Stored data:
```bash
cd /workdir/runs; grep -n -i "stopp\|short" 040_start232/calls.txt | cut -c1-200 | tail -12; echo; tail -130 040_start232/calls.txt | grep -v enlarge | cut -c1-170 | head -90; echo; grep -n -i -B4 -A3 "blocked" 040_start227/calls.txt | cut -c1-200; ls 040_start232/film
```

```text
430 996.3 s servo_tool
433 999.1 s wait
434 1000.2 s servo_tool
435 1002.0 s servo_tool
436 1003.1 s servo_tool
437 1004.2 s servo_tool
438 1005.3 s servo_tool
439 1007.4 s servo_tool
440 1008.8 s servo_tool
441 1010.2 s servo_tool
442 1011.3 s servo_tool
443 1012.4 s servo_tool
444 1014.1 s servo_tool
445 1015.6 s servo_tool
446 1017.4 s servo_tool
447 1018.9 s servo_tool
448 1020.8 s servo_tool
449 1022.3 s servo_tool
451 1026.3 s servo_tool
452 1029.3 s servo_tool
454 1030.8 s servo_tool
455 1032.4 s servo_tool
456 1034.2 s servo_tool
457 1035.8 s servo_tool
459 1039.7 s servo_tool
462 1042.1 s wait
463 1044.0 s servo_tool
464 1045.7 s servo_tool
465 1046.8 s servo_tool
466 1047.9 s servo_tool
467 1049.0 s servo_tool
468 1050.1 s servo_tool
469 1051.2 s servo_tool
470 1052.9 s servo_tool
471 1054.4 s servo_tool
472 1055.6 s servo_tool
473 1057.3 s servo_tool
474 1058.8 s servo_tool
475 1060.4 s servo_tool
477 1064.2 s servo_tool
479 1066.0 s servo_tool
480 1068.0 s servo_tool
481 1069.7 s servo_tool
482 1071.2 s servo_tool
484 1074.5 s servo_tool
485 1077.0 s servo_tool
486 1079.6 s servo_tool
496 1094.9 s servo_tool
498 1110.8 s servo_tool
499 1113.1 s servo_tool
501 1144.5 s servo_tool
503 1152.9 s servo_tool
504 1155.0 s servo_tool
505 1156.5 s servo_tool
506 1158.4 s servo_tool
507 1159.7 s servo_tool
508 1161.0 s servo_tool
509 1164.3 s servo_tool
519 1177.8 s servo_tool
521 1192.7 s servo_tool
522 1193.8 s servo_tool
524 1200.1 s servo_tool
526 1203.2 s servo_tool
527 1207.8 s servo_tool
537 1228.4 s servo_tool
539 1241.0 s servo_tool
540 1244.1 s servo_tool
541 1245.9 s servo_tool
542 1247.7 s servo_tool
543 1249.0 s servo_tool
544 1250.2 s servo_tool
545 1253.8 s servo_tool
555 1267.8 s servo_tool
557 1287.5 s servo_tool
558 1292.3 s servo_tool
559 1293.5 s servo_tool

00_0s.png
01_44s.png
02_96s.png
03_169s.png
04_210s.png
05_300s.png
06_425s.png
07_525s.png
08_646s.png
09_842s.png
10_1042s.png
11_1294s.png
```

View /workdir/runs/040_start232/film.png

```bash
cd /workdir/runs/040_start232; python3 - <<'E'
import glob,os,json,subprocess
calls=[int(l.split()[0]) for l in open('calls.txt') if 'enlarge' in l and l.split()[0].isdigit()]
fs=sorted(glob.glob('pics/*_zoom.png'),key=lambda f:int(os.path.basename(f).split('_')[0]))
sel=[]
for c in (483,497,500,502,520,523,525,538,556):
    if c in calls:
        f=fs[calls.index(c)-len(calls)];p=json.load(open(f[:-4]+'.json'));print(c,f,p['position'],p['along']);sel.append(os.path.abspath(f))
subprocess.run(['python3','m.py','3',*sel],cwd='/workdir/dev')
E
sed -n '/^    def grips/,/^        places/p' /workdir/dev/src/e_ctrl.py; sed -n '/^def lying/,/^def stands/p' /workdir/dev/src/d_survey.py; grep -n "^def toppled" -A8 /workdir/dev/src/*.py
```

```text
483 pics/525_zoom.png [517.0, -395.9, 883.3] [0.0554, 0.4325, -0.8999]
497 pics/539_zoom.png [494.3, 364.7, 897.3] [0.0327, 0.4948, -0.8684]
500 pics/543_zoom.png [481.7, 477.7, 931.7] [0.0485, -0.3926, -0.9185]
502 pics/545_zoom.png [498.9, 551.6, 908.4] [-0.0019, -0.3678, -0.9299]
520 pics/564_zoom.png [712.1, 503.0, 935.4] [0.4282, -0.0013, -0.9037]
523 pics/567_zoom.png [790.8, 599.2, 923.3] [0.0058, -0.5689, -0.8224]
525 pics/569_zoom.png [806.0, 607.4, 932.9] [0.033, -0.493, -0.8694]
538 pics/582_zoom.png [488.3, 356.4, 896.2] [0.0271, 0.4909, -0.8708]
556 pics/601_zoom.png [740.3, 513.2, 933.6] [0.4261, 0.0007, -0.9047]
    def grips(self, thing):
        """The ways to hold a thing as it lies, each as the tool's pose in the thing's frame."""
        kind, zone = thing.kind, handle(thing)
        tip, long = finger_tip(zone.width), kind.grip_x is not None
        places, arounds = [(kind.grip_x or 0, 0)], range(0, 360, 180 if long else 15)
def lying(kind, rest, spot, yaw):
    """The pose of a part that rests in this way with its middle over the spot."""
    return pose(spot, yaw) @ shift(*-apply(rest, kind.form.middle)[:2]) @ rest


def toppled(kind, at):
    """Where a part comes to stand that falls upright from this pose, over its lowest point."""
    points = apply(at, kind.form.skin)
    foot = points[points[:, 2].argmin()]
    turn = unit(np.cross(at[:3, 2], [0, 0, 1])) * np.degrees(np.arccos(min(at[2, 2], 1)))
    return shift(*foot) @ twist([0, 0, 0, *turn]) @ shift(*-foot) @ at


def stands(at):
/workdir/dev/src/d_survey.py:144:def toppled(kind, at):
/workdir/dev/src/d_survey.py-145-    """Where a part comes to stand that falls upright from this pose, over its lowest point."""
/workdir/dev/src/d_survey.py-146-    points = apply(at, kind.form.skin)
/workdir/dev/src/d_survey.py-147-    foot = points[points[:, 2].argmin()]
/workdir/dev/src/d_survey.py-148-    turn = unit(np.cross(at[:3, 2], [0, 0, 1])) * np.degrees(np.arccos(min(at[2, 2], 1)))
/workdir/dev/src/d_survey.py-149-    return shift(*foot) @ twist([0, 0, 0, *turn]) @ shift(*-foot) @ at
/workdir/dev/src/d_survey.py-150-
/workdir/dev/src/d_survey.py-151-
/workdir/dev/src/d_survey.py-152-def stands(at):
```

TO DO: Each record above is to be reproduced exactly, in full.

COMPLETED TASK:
```bash
cd /workdir/runs; grep -n -i "stopp\|short" 040_start232/calls.txt | cut -c1-200 | tail -12; echo; tail -130 040_start232/calls.txt | grep -v enlarge | cut -c1-170 | head -90; echo; grep -n -i -B4 -A3 "blocked" 040_start227/calls.txt | cut -c1-200; ls 040_start232/film
```

```text
430 996.3 s servo_tool
433 999.1 s wait
434 1000.2 s servo_tool
435 1002.0 s servo_tool
436 1003.1 s servo_tool
437 1004.2 s servo_tool
438 1005.3 s servo_tool
439 1007.4 s servo_tool
440 1008.8 s servo_tool
441 1010.2 s servo_tool
442 1011.3 s servo_tool
443 1012.4 s servo_tool
444 1014.1 s servo_tool
445 1015.6 s servo_tool
446 1017.4 s servo_tool
447 1018.9 s servo_tool
448 1020.8 s servo_tool
449 1022.3 s servo_tool
451 1026.3 s servo_tool
452 1029.3 s servo_tool
454 1030.8 s servo_tool
455 1032.4 s servo_tool
456 1034.2 s servo_tool
457 1035.8 s servo_tool
459 1039.7 s servo_tool
462 1042.1 s wait
463 1044.0 s servo_tool
464 1045.7 s servo_tool
465 1046.8 s servo_tool
466 1047.9 s servo_tool
467 1049.0 s servo_tool
468 1050.1 s servo_tool
469 1051.2 s servo_tool
470 1052.9 s servo_tool
471 1054.4 s servo_tool
472 1055.6 s servo_tool
473 1057.3 s servo_tool
474 1058.8 s servo_tool
475 1060.4 s servo_tool
477 1064.2 s servo_tool
479 1066.0 s servo_tool
480 1068.0 s servo_tool
481 1069.7 s servo_tool
482 1071.2 s servo_tool
484 1074.5 s servo_tool
485 1077.0 s servo_tool
486 1079.6 s servo_tool
496 1094.9 s servo_tool
498 1110.8 s servo_tool
499 1113.1 s servo_tool
501 1144.5 s servo_tool
503 1152.9 s servo_tool
504 1155.0 s servo_tool
505 1156.5 s servo_tool
506 1158.4 s servo_tool
507 1159.7 s servo_tool
508 1161.0 s servo_tool
509 1164.3 s servo_tool
519 1177.8 s servo_tool
521 1192.7 s servo_tool
522 1193.8 s servo_tool
524 1200.1 s servo_tool
526 1203.2 s servo_tool
527 1207.8 s servo_tool
537 1228.4 s servo_tool
539 1241.0 s servo_tool
540 1244.1 s servo_tool
541 1245.9 s servo_tool
542 1247.7 s servo_tool
543 1249.0 s servo_tool
544 1250.2 s servo_tool
545 1253.8 s servo_tool
555 1267.8 s servo_tool
557 1287.5 s servo_tool
558 1292.3 s servo_tool
559 1293.5 s servo_tool

00_0s.png
01_44s.png
02_96s.png
03_169s.png
04_210s.png
05_300s.png
06_425s.png
07_525s.png
08_646s.png
09_842s.png
10_1042s.png
11_1294s.png
```

View /workdir/runs/040_start232/film.png

```bash
cd /workdir/runs/040_start232; python3 - <<'E'
import glob,os,json,subprocess
calls=[int(l.split()[0]) for l in open('calls.txt') if 'enlarge' in l and l.split()[0].isdigit()]
fs=sorted(glob.glob('pics/*_zoom.png'),key=lambda f:int(os.path.basename(f).split('_')[0]))
sel=[]
for c in (483,497,500,502,520,523,525,538,556):
    if c in calls:
        f=fs[calls.index(c)-len(calls)];p=json.load(open(f[:-4]+'.json'));print(c,f,p['position'],p['along']);sel.append(os.path.abspath(f))
subprocess.run(['python3','m.py','3',*sel],cwd='/workdir/dev')
E
sed -n '/^    def grips/,/^        places/p' /workdir/dev/src/e_ctrl.py; sed -n '/^def lying/,/^def stands/p' /workdir/dev/src/d_survey.py; grep -n "^def toppled" -A8 /workdir/dev/src/*.py
```

```text
483 pics/525_zoom.png [517.0, -395.9, 883.3] [0.0554, 0.4325, -0.8999]
497 pics/539_zoom.png [494.3, 364.7, 897.3] [0.0327, 0.4948, -0.8684]
500 pics/543_zoom.png [481.7, 477.7, 931.7] [0.0485, -0.3926, -0.9185]
502 pics/545_zoom.png [498.9, 551.6, 908.4] [-0.0019, -0.3678, -0.9299]
520 pics/564_zoom.png [712.1, 503.0, 935.4] [0.4282, -0.0013, -0.9037]
523 pics/567_zoom.png [790.8, 599.2, 923.3] [0.0058, -0.5689, -0.8224]
525 pics/569_zoom.png [806.0, 607.4, 932.9] [0.033, -0.493, -0.8694]
538 pics/582_zoom.png [488.3, 356.4, 896.2] [0.0271, 0.4909, -0.8708]
556 pics/601_zoom.png [740.3, 513.2, 933.6] [0.4261, 0.0007, -0.9047]
    def grips(self, thing):
        """The ways to hold a thing as it lies, each as the tool's pose in the thing's frame."""
        kind, zone = thing.kind, handle(thing)
        tip, long = finger_tip(zone.width), kind.grip_x is not None
        places, arounds = [(kind.grip_x or 0, 0)], range(0, 360, 180 if long else 15)
def lying(kind, rest, spot, yaw):
    """The pose of a part that rests in this way with its middle over the spot."""
    return pose(spot, yaw) @ shift(*-apply(rest, kind.form.middle)[:2]) @ rest


def toppled(kind, at):
    """Where a part comes to stand that falls upright from this pose, over its lowest point."""
    points = apply(at, kind.form.skin)
    foot = points[points[:, 2].argmin()]
    turn = unit(np.cross(at[:3, 2], [0, 0, 1])) * np.degrees(np.arccos(min(at[2, 2], 1)))
    return shift(*foot) @ twist([0, 0, 0, *turn]) @ shift(*-foot) @ at


def stands(at):
/workdir/dev/src/d_survey.py:144:def toppled(kind, at):
/workdir/dev/src/d_survey.py-145-    """Where a part comes to stand that falls upright from this pose, over its lowest point."""
/workdir/dev/src/d_survey.py-146-    points = apply(at, kind.form.skin)
/workdir/dev/src/d_survey.py-147-    foot = points[points[:, 2].argmin()]
/workdir/dev/src/d_survey.py-148-    turn = unit(np.cross(at[:3, 2], [0, 0, 1])) * np.degrees(np.arccos(min(at[2, 2], 1)))
/workdir/dev/src/d_survey.py-149-    return shift(*foot) @ twist([0, 0, 0, *turn]) @ shift(*-foot) @ at
/workdir/dev/src/d_survey.py-150-
/workdir/dev/src/d_survey.py-151-
/workdir/dev/src/d_survey.py-152-def stands(at):
```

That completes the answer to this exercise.